When it came to reading it, I decided to “breathe” the poem. This is how and when the poem “as the breath is…” first had life breathed into it.

I had performed it a couple of times over the years before I met Carolyn Marie Souaid, another poet. I don’t remember why or when exactly she agreed to do it with me, but I remember how much richer the poem became. The texture, the meshing, the lyrical, the cacophony, was enriched because of her participation.


Recently, BV (Before Virus), Carolyn & I went into Studio Sophronik to record some poems. “as the breath…” was one of them. The sound engineer, Greg Fitzgerald, who was used to recording music, didn’t know what to make of the poem. But he liked it. He asked if I would allow him to play with it. I have always liked collaborations, so I said, “of course.” A few days later he sent me an mp3 of it. I was blown away. The reverb, echo took it to another level. I listened to it a couple of times and filed it away, feeling that I would like to be able to perform this live.
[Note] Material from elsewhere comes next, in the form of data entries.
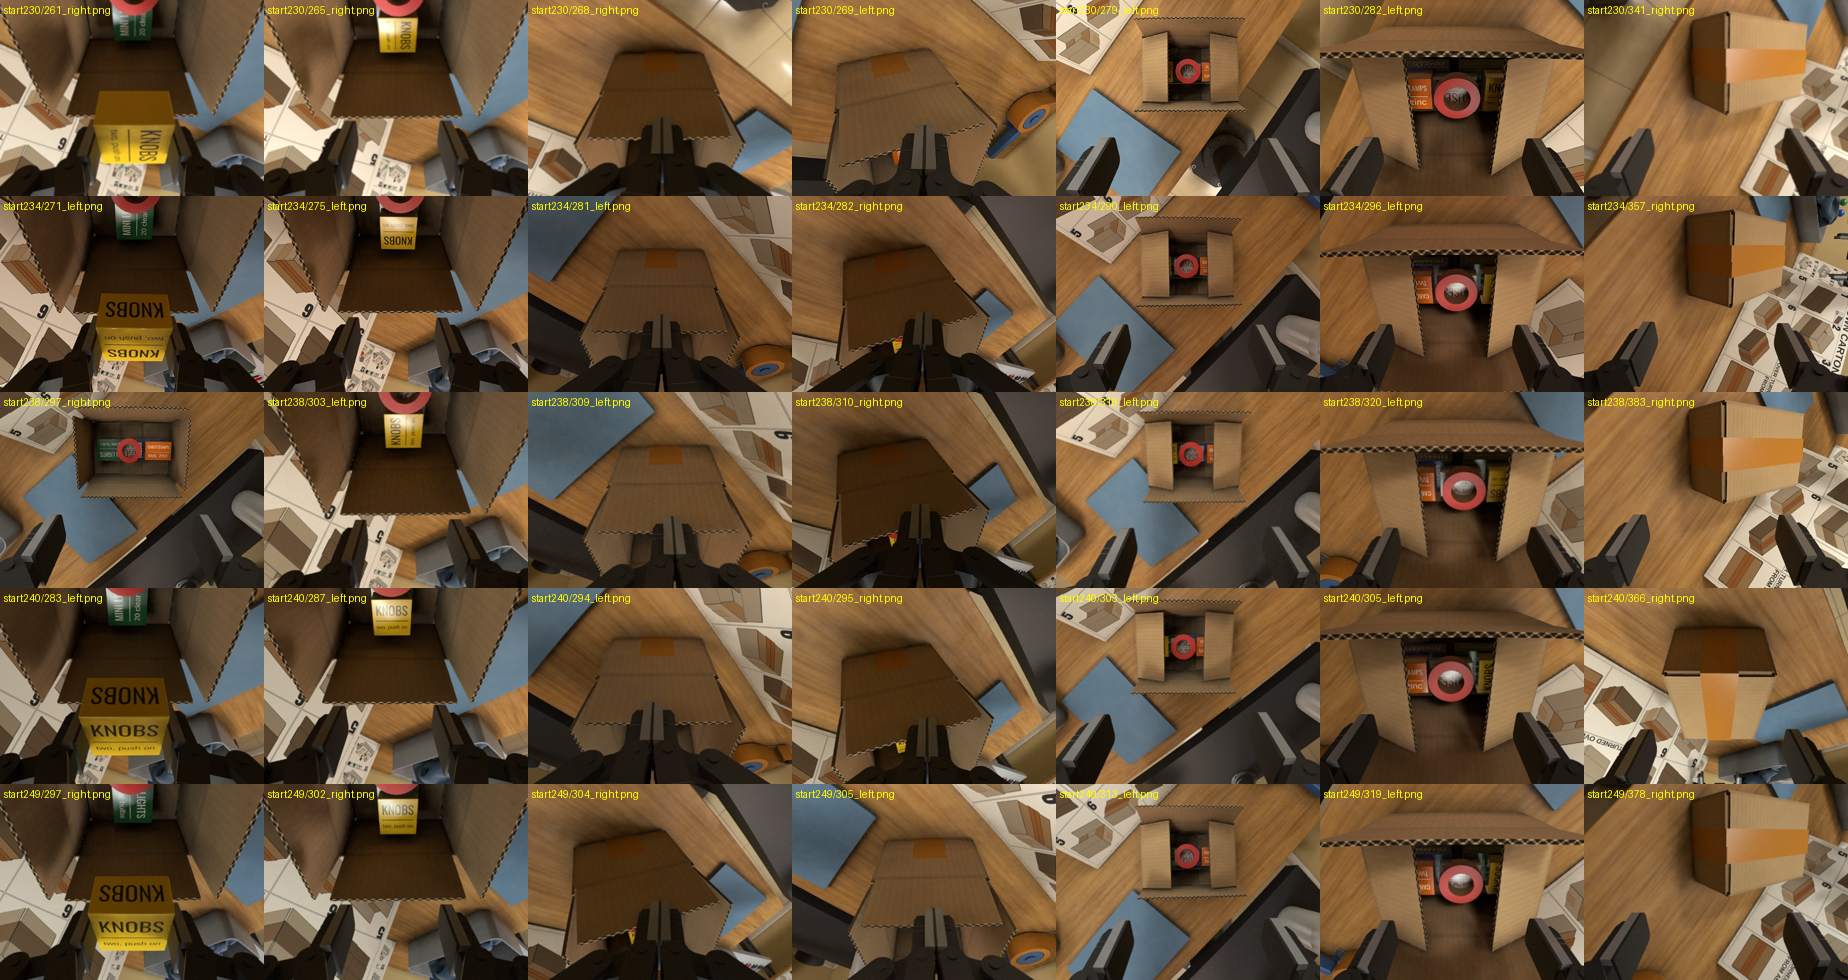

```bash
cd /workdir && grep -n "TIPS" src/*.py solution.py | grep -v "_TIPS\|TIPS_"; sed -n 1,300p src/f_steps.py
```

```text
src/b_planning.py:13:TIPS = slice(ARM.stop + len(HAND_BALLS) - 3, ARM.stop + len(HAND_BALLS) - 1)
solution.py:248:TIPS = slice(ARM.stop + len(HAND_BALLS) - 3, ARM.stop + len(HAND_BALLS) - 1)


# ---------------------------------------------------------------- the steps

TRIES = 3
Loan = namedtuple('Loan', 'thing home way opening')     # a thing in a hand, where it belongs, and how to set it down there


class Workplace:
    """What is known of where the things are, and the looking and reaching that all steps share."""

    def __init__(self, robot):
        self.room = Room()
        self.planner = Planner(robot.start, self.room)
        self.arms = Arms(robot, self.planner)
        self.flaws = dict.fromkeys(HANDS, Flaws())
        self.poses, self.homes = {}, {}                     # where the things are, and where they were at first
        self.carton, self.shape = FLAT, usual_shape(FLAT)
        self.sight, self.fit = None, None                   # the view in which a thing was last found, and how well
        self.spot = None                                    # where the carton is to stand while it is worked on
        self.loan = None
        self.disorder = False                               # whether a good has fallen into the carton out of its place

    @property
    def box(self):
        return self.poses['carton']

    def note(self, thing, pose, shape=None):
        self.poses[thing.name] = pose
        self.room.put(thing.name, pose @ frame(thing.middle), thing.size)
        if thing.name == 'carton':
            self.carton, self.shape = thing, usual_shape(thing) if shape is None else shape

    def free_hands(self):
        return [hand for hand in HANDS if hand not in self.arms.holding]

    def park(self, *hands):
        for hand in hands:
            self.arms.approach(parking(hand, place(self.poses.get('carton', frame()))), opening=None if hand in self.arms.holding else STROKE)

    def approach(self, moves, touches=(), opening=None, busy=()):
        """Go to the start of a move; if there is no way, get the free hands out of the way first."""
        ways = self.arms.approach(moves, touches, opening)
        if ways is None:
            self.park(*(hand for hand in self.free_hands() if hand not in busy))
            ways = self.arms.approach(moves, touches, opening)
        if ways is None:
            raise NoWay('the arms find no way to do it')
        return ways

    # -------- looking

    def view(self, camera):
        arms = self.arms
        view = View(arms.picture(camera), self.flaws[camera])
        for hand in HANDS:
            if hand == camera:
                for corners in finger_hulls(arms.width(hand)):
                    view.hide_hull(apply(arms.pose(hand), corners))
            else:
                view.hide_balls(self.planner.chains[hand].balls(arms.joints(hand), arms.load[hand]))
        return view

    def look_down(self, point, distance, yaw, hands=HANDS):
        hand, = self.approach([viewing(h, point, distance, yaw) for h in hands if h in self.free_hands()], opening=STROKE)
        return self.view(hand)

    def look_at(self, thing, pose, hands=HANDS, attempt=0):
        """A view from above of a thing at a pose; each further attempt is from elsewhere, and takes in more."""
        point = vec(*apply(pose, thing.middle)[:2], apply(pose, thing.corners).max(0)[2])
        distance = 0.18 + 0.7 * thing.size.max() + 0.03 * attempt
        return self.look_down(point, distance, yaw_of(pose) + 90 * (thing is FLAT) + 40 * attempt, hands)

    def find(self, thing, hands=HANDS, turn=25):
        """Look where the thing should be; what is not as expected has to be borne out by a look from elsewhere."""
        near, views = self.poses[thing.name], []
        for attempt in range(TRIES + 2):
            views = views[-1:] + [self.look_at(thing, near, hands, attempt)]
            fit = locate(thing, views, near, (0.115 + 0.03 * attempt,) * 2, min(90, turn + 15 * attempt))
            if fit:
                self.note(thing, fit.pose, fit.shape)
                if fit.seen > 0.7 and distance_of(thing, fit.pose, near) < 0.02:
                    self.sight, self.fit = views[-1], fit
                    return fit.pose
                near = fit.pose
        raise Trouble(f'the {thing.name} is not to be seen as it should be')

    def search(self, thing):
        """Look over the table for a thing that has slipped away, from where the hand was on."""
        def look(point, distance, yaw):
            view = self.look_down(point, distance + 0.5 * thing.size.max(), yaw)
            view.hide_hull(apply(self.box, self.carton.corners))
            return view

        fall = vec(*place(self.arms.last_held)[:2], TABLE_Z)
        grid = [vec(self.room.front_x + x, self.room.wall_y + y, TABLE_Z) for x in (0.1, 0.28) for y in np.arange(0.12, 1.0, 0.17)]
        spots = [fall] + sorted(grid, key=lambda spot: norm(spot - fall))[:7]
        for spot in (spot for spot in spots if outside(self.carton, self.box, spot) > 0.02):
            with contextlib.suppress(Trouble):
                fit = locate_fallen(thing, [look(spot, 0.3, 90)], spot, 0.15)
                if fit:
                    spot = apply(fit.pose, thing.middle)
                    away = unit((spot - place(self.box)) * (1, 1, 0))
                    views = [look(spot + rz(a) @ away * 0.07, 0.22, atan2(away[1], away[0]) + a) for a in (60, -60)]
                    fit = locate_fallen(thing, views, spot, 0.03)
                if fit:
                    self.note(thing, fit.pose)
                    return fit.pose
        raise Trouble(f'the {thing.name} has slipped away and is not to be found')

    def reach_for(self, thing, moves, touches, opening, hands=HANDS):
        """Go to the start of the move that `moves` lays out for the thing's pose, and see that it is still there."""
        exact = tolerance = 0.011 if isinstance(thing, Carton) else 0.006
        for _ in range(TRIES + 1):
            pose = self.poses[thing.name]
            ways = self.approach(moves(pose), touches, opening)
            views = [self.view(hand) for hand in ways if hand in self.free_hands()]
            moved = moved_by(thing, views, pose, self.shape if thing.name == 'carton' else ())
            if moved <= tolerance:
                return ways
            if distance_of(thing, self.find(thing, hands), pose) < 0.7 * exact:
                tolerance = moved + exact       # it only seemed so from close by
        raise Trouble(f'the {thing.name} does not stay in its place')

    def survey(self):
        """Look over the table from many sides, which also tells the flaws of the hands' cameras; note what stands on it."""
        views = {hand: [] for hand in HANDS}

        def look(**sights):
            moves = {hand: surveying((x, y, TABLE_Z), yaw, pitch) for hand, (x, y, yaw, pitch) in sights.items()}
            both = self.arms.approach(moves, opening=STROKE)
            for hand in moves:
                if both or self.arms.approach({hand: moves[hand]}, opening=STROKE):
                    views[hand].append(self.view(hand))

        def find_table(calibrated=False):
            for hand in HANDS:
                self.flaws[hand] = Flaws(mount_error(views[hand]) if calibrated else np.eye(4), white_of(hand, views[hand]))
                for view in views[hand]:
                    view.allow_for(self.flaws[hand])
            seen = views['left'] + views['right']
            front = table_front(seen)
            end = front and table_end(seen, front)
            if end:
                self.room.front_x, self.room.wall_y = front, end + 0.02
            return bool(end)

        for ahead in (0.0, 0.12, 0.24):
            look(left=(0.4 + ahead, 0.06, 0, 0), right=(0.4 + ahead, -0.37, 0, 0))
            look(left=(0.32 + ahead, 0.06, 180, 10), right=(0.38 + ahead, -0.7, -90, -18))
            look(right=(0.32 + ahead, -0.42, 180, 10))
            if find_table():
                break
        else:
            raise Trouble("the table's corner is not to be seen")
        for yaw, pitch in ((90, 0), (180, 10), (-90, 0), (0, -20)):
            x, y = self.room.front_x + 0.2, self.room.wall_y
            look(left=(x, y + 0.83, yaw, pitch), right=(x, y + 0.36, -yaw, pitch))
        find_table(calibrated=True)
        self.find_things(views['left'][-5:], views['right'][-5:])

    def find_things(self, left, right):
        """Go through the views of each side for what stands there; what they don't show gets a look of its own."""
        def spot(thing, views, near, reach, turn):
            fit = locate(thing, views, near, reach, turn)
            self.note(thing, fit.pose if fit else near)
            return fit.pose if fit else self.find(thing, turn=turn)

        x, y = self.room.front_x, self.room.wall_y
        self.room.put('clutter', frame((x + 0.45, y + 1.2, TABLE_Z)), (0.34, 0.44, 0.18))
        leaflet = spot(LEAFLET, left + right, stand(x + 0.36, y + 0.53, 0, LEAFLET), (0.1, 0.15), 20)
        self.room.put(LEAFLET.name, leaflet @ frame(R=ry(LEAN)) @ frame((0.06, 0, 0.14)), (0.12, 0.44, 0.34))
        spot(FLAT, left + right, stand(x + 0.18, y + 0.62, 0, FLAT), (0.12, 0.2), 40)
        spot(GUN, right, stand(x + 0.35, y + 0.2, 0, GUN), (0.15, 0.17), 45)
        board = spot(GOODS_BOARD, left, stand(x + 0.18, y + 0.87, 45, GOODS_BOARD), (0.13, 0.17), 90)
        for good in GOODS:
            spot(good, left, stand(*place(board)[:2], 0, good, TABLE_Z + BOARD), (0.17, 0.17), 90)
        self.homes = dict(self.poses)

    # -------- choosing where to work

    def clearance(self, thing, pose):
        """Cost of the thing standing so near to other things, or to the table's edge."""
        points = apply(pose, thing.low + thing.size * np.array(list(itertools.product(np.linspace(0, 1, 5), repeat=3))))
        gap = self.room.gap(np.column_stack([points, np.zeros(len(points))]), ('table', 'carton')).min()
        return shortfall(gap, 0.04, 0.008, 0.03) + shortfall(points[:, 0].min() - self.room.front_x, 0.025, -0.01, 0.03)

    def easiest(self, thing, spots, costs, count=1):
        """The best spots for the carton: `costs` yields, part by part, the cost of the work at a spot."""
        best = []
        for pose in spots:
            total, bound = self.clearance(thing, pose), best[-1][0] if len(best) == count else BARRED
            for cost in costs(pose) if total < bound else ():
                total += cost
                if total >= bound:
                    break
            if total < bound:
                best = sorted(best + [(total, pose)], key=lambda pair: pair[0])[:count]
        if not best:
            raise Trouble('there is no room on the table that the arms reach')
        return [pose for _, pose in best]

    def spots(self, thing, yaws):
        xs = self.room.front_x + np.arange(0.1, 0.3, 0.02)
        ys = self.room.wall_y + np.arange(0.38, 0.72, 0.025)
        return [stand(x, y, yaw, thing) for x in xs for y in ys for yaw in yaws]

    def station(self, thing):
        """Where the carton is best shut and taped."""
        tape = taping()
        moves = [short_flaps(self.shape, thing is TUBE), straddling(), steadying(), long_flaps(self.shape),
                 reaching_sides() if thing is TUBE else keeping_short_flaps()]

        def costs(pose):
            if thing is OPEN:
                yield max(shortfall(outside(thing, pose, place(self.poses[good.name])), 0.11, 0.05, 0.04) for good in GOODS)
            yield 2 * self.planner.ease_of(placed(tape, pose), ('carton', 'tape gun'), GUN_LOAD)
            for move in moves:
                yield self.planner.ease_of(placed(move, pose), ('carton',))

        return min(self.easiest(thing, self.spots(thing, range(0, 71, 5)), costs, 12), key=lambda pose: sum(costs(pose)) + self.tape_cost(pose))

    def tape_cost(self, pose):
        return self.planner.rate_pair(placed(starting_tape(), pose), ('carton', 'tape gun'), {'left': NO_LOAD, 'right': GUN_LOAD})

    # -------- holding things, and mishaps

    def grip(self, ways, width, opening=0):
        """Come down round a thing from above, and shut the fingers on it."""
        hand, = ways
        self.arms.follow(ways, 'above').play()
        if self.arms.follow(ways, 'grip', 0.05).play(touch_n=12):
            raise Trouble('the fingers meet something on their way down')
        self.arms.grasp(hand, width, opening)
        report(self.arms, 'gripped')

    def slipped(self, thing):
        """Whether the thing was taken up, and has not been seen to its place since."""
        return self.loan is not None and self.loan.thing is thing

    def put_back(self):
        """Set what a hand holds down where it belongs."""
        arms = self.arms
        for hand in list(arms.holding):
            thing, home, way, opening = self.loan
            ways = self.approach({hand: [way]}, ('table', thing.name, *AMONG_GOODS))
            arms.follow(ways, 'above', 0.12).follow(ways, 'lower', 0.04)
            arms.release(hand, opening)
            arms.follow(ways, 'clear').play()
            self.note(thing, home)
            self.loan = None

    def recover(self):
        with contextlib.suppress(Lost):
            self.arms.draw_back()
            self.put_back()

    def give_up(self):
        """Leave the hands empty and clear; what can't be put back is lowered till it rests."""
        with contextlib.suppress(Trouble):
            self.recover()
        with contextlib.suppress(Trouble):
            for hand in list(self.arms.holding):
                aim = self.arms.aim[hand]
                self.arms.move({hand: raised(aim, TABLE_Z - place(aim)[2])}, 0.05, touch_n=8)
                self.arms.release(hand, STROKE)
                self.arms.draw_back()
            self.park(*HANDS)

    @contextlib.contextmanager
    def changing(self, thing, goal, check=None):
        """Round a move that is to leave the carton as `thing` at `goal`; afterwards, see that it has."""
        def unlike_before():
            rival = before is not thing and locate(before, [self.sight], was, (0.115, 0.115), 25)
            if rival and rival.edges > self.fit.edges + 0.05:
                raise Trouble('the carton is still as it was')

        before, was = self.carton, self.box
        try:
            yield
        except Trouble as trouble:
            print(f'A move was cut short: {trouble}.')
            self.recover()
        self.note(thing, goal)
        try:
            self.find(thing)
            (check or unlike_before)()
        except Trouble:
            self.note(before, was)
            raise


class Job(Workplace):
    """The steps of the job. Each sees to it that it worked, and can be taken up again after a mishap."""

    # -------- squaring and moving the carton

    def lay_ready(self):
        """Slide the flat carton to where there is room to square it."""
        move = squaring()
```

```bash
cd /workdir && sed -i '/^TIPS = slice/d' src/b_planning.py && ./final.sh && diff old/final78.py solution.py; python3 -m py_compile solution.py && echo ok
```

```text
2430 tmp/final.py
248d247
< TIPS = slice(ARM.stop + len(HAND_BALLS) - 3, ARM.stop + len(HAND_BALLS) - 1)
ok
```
Then came the plague. I knew that performing it live was not going to be possible. The option was online. For that I needed visuals. I had a bunch of photoshopped images that seemed to fit the bill. However, it would require the animation of stills. My go-to videographer, Martin Reisch, thought it might be too complicated to do in these isolation conditions. He suggested that he go through his archives and find appropriate clips to collage together and synch it to the audio. Again, the collaborative sensibility kicked in and I agreed.

So, to make a short poem long, the videopoem, “as the breath is…”, (a day in the life and death of breath) is a collaboration in isolation brought to fruition by the plague. “as the breath is…” is an artifact of this time.